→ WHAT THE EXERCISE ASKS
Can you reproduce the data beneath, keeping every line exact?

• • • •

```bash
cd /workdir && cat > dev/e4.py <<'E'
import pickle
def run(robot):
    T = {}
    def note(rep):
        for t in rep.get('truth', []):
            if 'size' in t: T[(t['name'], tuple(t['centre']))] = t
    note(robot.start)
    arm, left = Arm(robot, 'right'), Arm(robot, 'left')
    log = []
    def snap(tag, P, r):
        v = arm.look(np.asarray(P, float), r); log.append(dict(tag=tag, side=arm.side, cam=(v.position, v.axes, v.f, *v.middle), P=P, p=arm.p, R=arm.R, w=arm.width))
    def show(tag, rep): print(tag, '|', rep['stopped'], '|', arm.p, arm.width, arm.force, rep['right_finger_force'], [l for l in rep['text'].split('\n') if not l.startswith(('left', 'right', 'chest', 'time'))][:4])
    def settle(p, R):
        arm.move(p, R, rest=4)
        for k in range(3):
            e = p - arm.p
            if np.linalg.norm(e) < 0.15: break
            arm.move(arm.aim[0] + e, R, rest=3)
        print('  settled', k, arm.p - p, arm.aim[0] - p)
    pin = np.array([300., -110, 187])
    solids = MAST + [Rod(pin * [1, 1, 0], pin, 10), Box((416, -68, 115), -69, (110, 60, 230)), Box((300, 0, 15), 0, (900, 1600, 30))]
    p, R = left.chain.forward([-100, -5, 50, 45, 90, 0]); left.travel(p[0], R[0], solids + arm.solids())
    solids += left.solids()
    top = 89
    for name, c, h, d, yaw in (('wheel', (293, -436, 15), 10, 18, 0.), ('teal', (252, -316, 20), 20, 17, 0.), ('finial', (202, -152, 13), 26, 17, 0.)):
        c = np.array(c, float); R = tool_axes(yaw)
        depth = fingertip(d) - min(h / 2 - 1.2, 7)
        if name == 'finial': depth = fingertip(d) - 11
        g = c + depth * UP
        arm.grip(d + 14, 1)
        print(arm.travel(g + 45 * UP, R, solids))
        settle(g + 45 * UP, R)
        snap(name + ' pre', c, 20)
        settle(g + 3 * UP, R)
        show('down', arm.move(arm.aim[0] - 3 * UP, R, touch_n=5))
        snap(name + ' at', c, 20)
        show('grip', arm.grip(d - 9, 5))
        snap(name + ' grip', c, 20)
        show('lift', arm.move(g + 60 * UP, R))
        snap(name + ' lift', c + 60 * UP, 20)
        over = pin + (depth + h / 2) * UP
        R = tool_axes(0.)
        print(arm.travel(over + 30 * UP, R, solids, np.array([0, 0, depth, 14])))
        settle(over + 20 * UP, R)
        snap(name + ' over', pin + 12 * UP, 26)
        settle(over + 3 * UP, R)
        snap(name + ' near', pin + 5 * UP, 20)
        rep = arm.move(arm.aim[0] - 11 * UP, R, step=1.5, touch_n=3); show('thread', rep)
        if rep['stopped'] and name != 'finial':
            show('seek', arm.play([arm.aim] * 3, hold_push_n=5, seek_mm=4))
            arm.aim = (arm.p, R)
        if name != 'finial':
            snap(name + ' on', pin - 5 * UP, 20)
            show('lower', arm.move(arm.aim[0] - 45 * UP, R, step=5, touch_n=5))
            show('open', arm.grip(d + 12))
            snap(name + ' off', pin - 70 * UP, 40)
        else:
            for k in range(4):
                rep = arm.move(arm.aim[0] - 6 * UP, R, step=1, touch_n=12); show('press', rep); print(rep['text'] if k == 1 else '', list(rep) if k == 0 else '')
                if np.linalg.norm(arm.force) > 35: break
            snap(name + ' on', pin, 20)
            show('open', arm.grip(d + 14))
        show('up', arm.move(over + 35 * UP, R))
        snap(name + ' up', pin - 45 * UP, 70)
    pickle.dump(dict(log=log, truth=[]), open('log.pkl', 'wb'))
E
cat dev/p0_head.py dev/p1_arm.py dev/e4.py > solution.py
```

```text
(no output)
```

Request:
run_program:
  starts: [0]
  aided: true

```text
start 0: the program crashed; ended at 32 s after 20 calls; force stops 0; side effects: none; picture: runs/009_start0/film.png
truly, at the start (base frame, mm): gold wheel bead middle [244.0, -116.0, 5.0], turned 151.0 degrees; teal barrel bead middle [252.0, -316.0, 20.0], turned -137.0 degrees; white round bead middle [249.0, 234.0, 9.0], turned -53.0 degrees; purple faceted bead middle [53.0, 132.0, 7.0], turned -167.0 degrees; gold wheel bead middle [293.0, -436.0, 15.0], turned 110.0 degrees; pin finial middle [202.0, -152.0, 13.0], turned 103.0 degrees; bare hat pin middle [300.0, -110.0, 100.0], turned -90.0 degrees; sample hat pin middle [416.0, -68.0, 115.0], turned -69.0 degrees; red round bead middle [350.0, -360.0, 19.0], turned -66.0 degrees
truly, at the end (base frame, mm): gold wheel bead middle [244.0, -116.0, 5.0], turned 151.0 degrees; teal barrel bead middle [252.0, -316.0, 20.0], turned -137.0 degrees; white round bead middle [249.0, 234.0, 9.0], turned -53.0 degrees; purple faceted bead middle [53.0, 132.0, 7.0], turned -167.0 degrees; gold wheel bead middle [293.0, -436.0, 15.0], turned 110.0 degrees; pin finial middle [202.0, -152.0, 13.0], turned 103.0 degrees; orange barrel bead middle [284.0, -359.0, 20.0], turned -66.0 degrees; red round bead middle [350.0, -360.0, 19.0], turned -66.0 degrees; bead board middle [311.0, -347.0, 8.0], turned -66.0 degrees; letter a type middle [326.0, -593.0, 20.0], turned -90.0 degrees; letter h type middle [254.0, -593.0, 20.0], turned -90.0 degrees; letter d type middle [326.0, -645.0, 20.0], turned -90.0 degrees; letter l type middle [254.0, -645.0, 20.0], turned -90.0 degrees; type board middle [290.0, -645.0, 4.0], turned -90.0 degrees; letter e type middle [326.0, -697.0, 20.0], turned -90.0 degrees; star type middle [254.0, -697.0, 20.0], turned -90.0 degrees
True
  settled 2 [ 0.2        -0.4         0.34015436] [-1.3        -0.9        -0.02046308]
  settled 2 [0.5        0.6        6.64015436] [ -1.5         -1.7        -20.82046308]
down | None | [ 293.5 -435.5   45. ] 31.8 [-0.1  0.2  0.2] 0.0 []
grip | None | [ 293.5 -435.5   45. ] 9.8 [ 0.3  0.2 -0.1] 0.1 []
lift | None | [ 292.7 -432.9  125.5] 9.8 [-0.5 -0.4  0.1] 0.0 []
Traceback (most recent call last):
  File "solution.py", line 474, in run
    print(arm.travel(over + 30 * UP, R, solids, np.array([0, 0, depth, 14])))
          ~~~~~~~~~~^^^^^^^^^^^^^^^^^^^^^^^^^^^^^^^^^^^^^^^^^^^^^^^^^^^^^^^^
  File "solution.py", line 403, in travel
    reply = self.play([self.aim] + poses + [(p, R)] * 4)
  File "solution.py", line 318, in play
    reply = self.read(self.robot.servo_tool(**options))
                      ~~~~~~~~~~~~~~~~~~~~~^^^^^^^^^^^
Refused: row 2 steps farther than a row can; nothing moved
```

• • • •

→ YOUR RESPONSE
```bash
cd /workdir && cat > dev/e4.py <<'E'
import pickle
def run(robot):
    T = {}
    def note(rep):
        for t in rep.get('truth', []):
            if 'size' in t: T[(t['name'], tuple(t['centre']))] = t
    note(robot.start)
    arm, left = Arm(robot, 'right'), Arm(robot, 'left')
    log = []
    def snap(tag, P, r):
        v = arm.look(np.asarray(P, float), r); log.append(dict(tag=tag, side=arm.side, cam=(v.position, v.axes, v.f, *v.middle), P=P, p=arm.p, R=arm.R, w=arm.width))
    def show(tag, rep): print(tag, '|', rep['stopped'], '|', arm.p, arm.width, arm.force, rep['right_finger_force'], [l for l in rep['text'].split('\n') if not l.startswith(('left', 'right', 'chest', 'time'))][:4])
    def settle(p, R):
        arm.move(p, R, rest=4)
        for k in range(3):
            e = p - arm.p
            if np.linalg.norm(e) < 0.15: break
            arm.move(arm.aim[0] + e, R, rest=3)
        print('  settled', k, arm.p - p, arm.aim[0] - p)
    pin = np.array([300., -110, 187])
    solids = MAST + [Rod(pin * [1, 1, 0], pin, 10), Box((416, -68, 115), -69, (110, 60, 230)), Box((300, 0, 15), 0, (900, 1600, 30))]
    p, R = left.chain.forward([-100, -5, 50, 45, 90, 0]); left.travel(p[0], R[0], solids + arm.solids())
    solids += left.solids()
    top = 89
    for name, c, h, d, yaw in (('wheel', (293, -436, 15), 10, 18, 0.), ('teal', (252, -316, 20), 20, 17, 0.), ('finial', (202, -152, 13), 26, 17, 0.)):
        c = np.array(c, float); R = tool_axes(yaw)
        depth = fingertip(d) - min(h / 2 - 1.2, 7)
        if name == 'finial': depth = fingertip(d) - 11
        g = c + depth * UP
        arm.grip(d + 14, 1)
        print(arm.travel(g + 45 * UP, R, solids))
        settle(g + 45 * UP, R)
        snap(name + ' pre', c, 20)
        settle(g + 3 * UP, R)
        show('down', arm.move(arm.aim[0] - 3 * UP, R, touch_n=5))
        snap(name + ' at', c, 20)
        show('grip', arm.grip(d - 9, 5))
        snap(name + ' grip', c, 20)
        show('lift', arm.move(g + 60 * UP, R))
        snap(name + ' lift', c + 60 * UP, 20)
        over = pin + (depth + h / 2) * UP
        R = tool_axes(0.)
        print(arm.travel(over + 30 * UP, R, solids, np.array([0, 0, depth, 14])))
        settle(over + 20 * UP, R)
        snap(name + ' over', pin + 12 * UP, 26)
        settle(over + 3 * UP, R)
        snap(name + ' near', pin + 5 * UP, 20)
        rep = arm.move(arm.aim[0] - 11 * UP, R, step=1.5, touch_n=3); show('thread', rep)
        if rep['stopped'] and name != 'finial':
            show('seek', arm.play([arm.aim] * 3, hold_push_n=5, seek_mm=4))
            arm.aim = (arm.p, R)
        if name != 'finial':
            snap(name + ' on', pin - 5 * UP, 20)
            show('lower', arm.move(arm.aim[0] - 45 * UP, R, step=5, touch_n=5))
            show('open', arm.grip(d + 12))
            snap(name + ' off', pin - 70 * UP, 40)
        else:
            for k in range(4):
                rep = arm.move(arm.aim[0] - 6 * UP, R, step=1, touch_n=12); show('press', rep); print(rep['text'] if k == 1 else '', list(rep) if k == 0 else '')
                if np.linalg.norm(arm.force) > 35: break
            snap(name + ' on', pin, 20)
            show('open', arm.grip(d + 14))
        show('up', arm.move(over + 35 * UP, R))
        snap(name + ' up', pin - 45 * UP, 70)
    pickle.dump(dict(log=log, truth=[]), open('log.pkl', 'wb'))
E
cat dev/p0_head.py dev/p1_arm.py dev/e4.py > solution.py
```

```text
(no output)
```

Request:
run_program:
  starts: [0]
  aided: true

```text
start 0: the program crashed; ended at 32 s after 20 calls; force stops 0; side effects: none; picture: runs/009_start0/film.png
truly, at the start (base frame, mm): gold wheel bead middle [244.0, -116.0, 5.0], turned 151.0 degrees; teal barrel bead middle [252.0, -316.0, 20.0], turned -137.0 degrees; white round bead middle [249.0, 234.0, 9.0], turned -53.0 degrees; purple faceted bead middle [53.0, 132.0, 7.0], turned -167.0 degrees; gold wheel bead middle [293.0, -436.0, 15.0], turned 110.0 degrees; pin finial middle [202.0, -152.0, 13.0], turned 103.0 degrees; bare hat pin middle [300.0, -110.0, 100.0], turned -90.0 degrees; sample hat pin middle [416.0, -68.0, 115.0], turned -69.0 degrees; red round bead middle [350.0, -360.0, 19.0], turned -66.0 degrees
truly, at the end (base frame, mm): gold wheel bead middle [244.0, -116.0, 5.0], turned 151.0 degrees; teal barrel bead middle [252.0, -316.0, 20.0], turned -137.0 degrees; white round bead middle [249.0, 234.0, 9.0], turned -53.0 degrees; purple faceted bead middle [53.0, 132.0, 7.0], turned -167.0 degrees; gold wheel bead middle [293.0, -436.0, 15.0], turned 110.0 degrees; pin finial middle [202.0, -152.0, 13.0], turned 103.0 degrees; orange barrel bead middle [284.0, -359.0, 20.0], turned -66.0 degrees; red round bead middle [350.0, -360.0, 19.0], turned -66.0 degrees; bead board middle [311.0, -347.0, 8.0], turned -66.0 degrees; letter a type middle [326.0, -593.0, 20.0], turned -90.0 degrees; letter h type middle [254.0, -593.0, 20.0], turned -90.0 degrees; letter d type middle [326.0, -645.0, 20.0], turned -90.0 degrees; letter l type middle [254.0, -645.0, 20.0], turned -90.0 degrees; type board middle [290.0, -645.0, 4.0], turned -90.0 degrees; letter e type middle [326.0, -697.0, 20.0], turned -90.0 degrees; star type middle [254.0, -697.0, 20.0], turned -90.0 degrees
True
  settled 2 [ 0.2        -0.4         0.34015436] [-1.3        -0.9        -0.02046308]
  settled 2 [0.5        0.6        6.64015436] [ -1.5         -1.7        -20.82046308]
down | None | [ 293.5 -435.5   45. ] 31.8 [-0.1  0.2  0.2] 0.0 []
grip | None | [ 293.5 -435.5   45. ] 9.8 [ 0.3  0.2 -0.1] 0.1 []
lift | None | [ 292.7 -432.9  125.5] 9.8 [-0.5 -0.4  0.1] 0.0 []
Traceback (most recent call last):
  File "solution.py", line 474, in run
    print(arm.travel(over + 30 * UP, R, solids, np.array([0, 0, depth, 14])))
          ~~~~~~~~~~^^^^^^^^^^^^^^^^^^^^^^^^^^^^^^^^^^^^^^^^^^^^^^^^^^^^^^^^
  File "solution.py", line 403, in travel
    reply = self.play([self.aim] + poses + [(p, R)] * 4)
  File "solution.py", line 318, in play
    reply = self.read(self.robot.servo_tool(**options))
                      ~~~~~~~~~~~~~~~~~~~~~^^^^^^^^^^^
Refused: row 2 steps farther than a row can; nothing moved
```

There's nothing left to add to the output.